If I'm understanding right, it seems like a lot of work to either hand-write this in WASM, or essentially impl an in-memory-only libc in Rust or C or something. There is probably an opportunity for more than just a test harness for an all-WASM POSIX impl. You could even go half way and impl what you need and defer to a much smaller set of functions that could be imported from the host e.g. how linux does syscalls (host bindings can't come soon enough). I'm probably not available to help that much with it these days, but would definitely work it in to my test cases.

Some of my biggest stress tests lately have been from Go which would not benefit from this effort much, but luckily the required imports from the host for that runtime is a very small and easy to implement list.

sunfishcode commented 6 years ago

I'm hoping that with projects such as the reference-sysroot, and discussions around the idea of builtin modules, that some common syscall-like APIs can be established, and then we can develop a variety of compatible implementations. Your idea of an implementation that works entirely within in-memory data structures in wasm sounds useful!

binji commented 6 years ago

I like the idea of an in-memory libc, though I don't think it's going to be enough for many programs. I'm sure you've found this too, but an emscripten-generated wasm file doesn't have quite enough information to run. You often need to extract a bit more info about the memory layout from the JS file to do this. This seems like a pretty easy fix, though (maybe an emscripten custom section?)

The bigger issue is that many real-world emscripten programs have custom JavaScript imports that need to be implemented. Even relatively self-contained apps like funky karts require some custom code for the EM_ASM parts. That said, it should be enough for relatively simple command-line apps.

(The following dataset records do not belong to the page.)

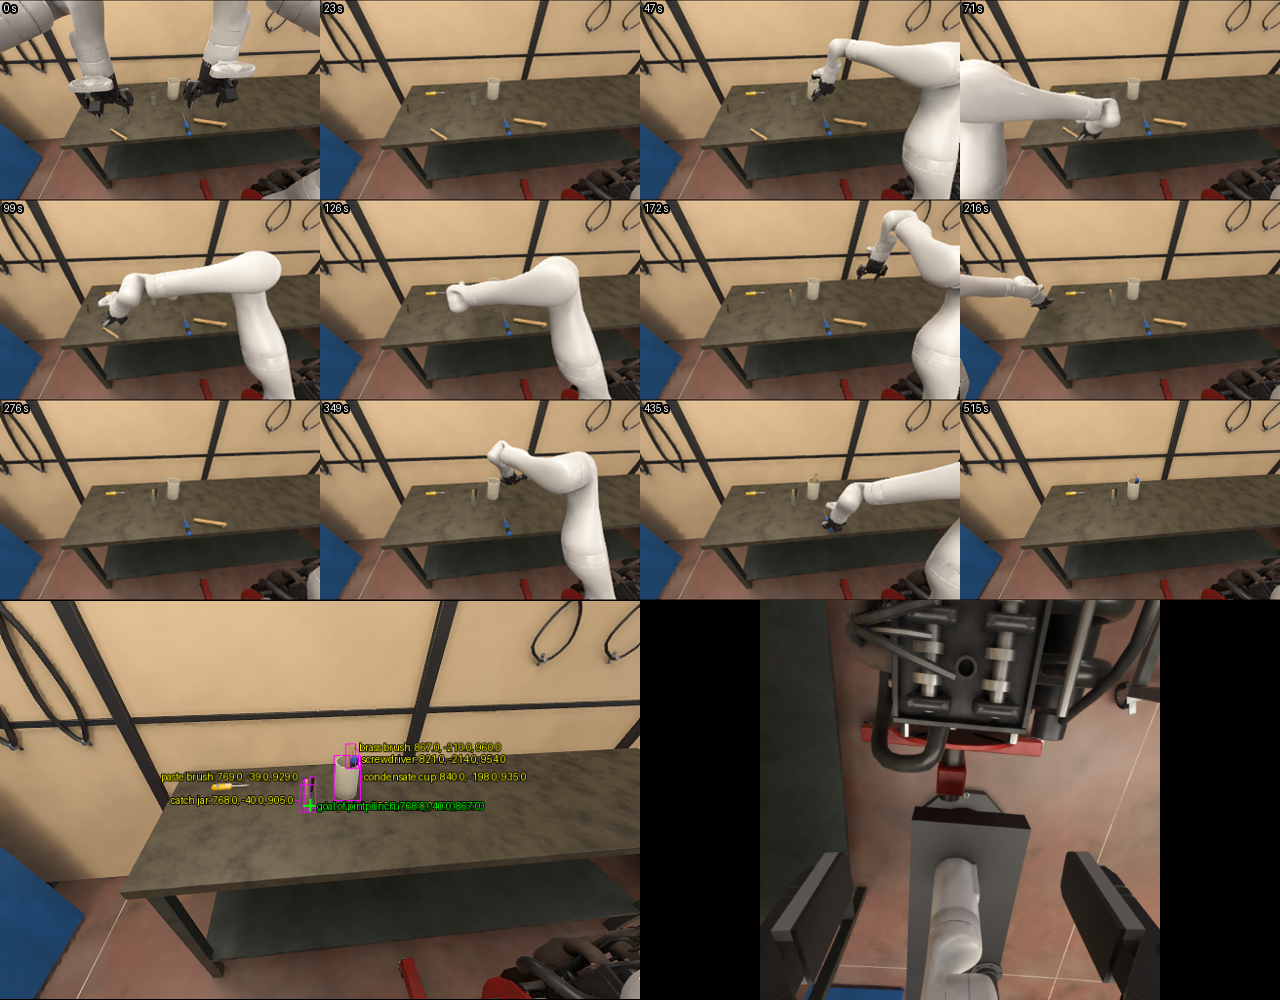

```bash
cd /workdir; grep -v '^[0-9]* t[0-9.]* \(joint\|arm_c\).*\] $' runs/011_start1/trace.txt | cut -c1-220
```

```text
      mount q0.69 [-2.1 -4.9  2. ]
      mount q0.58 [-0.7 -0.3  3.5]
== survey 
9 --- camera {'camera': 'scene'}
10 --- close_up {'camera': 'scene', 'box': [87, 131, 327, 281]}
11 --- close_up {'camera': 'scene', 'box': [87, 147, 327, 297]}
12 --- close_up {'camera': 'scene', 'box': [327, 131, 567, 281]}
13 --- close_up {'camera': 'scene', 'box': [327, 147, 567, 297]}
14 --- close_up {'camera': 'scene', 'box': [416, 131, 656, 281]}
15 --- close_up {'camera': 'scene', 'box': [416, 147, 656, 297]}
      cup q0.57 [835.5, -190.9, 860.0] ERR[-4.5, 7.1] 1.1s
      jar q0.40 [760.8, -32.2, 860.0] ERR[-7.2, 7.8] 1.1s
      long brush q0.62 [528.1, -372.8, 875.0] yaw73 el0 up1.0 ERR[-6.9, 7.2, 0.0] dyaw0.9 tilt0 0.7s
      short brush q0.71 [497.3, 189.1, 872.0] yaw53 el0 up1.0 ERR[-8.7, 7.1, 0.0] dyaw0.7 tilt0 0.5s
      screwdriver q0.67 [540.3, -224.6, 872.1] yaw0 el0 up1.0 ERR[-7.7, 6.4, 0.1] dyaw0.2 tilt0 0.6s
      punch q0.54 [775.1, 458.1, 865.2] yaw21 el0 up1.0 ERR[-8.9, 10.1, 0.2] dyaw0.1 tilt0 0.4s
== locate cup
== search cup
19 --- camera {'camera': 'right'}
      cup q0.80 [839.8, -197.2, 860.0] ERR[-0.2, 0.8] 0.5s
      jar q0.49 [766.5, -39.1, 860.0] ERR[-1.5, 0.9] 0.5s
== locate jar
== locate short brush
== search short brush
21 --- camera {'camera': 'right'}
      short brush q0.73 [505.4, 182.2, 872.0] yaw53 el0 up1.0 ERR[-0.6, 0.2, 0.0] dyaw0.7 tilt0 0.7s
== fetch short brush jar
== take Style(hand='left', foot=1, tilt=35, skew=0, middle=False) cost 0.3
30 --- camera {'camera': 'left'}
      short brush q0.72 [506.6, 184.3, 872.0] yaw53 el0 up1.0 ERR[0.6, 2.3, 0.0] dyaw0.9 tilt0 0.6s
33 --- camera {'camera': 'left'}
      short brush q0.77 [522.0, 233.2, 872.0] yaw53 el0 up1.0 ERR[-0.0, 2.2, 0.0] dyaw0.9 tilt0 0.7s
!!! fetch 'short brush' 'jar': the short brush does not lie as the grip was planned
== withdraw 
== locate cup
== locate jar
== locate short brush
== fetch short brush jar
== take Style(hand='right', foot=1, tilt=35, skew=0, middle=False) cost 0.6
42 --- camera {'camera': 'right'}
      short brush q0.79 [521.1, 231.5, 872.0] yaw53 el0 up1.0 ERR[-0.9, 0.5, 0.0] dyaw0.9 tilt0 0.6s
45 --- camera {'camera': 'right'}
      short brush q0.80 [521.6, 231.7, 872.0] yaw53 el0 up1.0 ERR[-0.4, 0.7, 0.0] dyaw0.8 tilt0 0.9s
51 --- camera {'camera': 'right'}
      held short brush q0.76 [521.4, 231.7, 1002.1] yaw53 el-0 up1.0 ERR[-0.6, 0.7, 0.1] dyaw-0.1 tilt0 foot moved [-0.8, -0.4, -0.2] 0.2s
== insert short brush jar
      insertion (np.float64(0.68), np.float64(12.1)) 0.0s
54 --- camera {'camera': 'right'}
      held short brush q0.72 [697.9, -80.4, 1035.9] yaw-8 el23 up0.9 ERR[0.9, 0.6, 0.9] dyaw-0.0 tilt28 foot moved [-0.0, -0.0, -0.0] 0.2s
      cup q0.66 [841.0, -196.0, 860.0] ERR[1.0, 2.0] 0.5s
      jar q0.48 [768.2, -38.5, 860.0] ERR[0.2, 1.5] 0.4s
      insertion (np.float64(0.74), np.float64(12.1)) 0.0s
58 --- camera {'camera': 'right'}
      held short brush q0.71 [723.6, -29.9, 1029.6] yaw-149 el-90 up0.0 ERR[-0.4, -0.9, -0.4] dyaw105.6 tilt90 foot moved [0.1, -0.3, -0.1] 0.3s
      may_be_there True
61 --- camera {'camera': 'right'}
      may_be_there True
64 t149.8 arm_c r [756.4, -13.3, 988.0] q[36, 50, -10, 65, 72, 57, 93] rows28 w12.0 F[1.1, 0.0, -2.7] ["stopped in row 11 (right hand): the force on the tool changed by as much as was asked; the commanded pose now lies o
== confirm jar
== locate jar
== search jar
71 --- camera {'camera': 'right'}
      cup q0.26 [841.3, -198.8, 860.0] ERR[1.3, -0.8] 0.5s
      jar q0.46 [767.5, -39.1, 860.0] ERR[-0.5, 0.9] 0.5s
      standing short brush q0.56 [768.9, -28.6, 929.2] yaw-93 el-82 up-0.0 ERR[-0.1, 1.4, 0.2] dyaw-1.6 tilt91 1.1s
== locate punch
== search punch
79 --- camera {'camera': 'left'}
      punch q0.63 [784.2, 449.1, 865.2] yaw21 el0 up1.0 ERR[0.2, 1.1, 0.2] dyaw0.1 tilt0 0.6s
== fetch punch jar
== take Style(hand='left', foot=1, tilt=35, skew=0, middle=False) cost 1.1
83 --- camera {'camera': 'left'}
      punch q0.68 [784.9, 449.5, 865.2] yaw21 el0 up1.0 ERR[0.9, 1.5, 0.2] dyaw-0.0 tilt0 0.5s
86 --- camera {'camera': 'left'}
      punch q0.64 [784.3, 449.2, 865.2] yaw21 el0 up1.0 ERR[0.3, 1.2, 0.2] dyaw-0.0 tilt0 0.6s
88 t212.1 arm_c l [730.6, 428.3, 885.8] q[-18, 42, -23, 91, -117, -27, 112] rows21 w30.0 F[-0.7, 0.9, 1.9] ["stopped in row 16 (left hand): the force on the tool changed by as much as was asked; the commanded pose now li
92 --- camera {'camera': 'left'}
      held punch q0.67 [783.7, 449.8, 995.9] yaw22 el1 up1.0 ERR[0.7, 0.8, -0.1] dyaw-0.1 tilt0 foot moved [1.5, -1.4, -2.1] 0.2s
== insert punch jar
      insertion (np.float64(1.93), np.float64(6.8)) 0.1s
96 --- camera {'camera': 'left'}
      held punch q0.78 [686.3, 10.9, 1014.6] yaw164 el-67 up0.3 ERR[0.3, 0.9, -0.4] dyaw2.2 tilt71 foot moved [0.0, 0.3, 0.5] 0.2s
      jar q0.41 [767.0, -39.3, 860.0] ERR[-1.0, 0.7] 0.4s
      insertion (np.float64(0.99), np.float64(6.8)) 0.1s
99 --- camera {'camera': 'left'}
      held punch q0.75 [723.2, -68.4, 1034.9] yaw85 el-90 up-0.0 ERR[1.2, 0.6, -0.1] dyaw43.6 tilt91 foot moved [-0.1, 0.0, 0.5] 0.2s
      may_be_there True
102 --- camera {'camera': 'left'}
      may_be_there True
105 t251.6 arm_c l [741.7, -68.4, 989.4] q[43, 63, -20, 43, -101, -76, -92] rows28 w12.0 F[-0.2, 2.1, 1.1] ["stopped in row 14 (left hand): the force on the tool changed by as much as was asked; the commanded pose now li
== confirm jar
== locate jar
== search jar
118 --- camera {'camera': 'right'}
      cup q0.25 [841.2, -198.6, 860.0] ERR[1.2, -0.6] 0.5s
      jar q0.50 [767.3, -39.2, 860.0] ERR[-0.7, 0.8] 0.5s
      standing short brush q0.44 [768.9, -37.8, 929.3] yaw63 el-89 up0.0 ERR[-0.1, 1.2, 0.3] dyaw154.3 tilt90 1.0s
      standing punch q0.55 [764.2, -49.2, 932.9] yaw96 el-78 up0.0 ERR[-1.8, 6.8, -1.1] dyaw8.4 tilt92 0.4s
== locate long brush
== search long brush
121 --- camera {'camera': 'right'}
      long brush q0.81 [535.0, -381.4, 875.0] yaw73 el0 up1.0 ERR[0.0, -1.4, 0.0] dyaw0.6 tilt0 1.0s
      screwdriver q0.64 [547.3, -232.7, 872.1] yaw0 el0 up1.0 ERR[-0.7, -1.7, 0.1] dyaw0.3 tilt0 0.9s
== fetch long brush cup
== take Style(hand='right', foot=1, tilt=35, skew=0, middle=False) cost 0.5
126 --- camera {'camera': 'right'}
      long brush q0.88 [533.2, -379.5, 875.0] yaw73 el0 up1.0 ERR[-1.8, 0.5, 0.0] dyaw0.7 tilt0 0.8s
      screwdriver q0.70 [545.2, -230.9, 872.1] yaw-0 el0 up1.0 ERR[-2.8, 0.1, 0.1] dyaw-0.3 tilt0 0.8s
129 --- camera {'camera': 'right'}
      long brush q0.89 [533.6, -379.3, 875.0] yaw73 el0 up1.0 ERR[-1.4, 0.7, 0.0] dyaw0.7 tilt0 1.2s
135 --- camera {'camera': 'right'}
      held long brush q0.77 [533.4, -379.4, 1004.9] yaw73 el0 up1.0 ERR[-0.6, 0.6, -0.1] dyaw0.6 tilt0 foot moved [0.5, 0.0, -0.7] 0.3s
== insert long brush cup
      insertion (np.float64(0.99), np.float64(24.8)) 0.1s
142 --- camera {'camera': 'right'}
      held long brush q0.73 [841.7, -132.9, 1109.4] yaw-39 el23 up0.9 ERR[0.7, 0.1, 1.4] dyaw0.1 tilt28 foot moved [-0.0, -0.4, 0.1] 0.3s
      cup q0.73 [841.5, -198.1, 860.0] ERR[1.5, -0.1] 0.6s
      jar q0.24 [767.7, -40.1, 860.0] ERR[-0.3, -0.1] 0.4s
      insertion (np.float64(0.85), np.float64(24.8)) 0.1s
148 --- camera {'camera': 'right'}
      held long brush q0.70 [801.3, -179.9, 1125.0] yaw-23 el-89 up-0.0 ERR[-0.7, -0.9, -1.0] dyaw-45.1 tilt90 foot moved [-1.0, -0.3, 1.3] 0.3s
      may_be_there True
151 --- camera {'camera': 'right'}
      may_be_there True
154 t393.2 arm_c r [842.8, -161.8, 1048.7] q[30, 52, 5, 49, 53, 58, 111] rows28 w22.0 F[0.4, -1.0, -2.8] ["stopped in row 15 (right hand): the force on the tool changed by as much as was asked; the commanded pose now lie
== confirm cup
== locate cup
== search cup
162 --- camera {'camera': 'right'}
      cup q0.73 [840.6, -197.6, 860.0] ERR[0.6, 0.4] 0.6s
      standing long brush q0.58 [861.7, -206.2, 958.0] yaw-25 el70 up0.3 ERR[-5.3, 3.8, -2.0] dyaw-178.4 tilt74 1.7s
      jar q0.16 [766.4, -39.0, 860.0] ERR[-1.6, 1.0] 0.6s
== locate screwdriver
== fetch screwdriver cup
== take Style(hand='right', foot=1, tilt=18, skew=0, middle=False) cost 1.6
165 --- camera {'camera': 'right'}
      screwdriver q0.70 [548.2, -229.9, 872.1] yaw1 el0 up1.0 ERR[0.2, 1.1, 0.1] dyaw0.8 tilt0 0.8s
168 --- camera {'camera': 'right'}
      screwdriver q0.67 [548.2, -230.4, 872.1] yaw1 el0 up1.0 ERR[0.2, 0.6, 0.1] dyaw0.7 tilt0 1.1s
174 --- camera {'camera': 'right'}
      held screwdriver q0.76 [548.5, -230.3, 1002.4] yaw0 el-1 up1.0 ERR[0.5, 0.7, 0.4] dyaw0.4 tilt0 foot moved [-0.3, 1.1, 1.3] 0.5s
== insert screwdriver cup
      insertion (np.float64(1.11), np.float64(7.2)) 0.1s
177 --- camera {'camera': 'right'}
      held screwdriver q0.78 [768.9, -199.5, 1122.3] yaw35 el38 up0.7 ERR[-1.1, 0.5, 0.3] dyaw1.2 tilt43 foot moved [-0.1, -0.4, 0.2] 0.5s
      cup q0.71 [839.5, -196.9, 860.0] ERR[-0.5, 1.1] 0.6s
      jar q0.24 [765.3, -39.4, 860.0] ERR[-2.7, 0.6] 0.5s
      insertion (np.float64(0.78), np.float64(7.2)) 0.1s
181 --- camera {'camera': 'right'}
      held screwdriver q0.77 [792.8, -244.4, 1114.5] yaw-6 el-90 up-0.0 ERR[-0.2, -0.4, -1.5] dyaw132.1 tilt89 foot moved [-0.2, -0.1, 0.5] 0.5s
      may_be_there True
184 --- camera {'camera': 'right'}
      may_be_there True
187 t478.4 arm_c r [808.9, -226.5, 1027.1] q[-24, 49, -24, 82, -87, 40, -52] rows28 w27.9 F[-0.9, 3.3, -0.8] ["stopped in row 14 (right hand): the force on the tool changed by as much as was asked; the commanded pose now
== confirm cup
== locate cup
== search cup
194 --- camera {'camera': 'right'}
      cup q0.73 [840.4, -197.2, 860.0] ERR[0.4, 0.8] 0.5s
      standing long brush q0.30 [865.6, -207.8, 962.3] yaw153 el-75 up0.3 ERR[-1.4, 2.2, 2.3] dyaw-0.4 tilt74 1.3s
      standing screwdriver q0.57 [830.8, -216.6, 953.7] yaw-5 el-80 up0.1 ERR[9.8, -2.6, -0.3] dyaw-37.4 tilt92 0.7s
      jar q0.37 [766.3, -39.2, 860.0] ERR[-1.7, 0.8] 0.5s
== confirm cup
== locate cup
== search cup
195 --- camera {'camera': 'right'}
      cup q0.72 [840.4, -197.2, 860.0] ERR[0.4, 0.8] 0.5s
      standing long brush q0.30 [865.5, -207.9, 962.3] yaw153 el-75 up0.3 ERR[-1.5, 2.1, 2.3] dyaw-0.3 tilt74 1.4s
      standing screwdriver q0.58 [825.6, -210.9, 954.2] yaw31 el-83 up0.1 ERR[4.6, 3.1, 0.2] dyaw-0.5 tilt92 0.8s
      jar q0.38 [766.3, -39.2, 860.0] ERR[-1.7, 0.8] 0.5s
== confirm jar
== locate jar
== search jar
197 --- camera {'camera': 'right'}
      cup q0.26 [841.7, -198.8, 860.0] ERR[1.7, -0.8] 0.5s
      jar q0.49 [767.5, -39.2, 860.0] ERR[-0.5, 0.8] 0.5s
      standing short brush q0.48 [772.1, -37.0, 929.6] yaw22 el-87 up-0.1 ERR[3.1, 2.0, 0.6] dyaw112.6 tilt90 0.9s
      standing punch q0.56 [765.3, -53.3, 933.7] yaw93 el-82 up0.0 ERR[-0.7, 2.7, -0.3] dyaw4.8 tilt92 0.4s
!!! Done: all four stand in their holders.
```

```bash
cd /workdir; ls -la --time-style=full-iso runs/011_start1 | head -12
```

pepyakin commented 6 years ago

@binji My text mentioned emscripten a lot, but maybe that was because I have never worked with clang. : )

By real-world programs I mean something like clang, ffmpeg, python or anything that executes a lot of code and can be feasibly executed in a such emulated environment. Have no idea if it's feasible to compile them with clang now.

@sunfishcode Haven't heard about the reference-sysroot project. Sounds useful!

@cretz I think it doesn't have to be a libc per se. Maybe we could reuse musl wasm proto and implement syscall interface for that. But anyway yeah it should be a significant amount of work.